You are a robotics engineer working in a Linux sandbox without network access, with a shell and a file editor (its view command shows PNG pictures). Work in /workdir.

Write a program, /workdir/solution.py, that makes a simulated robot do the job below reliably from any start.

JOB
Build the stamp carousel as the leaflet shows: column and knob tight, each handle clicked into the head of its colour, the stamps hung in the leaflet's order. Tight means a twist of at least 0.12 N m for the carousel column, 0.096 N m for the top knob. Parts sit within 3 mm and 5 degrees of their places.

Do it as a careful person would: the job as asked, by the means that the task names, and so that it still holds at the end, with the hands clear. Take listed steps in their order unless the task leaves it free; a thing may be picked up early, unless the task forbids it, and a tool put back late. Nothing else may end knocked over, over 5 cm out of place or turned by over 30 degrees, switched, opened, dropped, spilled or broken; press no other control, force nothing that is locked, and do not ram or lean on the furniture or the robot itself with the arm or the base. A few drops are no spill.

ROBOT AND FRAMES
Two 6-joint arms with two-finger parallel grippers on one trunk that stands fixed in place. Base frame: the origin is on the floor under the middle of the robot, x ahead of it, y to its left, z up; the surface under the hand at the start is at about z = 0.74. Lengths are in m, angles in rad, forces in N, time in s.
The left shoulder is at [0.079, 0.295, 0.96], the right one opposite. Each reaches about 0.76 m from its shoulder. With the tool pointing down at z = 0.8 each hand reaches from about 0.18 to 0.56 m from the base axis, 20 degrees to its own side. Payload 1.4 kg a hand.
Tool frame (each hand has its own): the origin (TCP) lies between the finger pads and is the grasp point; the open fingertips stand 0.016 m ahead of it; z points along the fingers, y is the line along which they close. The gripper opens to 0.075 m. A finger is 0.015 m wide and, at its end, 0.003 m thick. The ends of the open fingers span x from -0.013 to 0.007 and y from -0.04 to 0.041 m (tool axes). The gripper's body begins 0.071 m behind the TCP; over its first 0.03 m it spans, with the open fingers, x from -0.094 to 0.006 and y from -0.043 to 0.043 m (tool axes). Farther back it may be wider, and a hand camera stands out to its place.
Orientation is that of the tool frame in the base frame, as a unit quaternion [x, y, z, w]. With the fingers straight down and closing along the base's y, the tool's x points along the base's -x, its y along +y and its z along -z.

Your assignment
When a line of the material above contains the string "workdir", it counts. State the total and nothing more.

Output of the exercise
2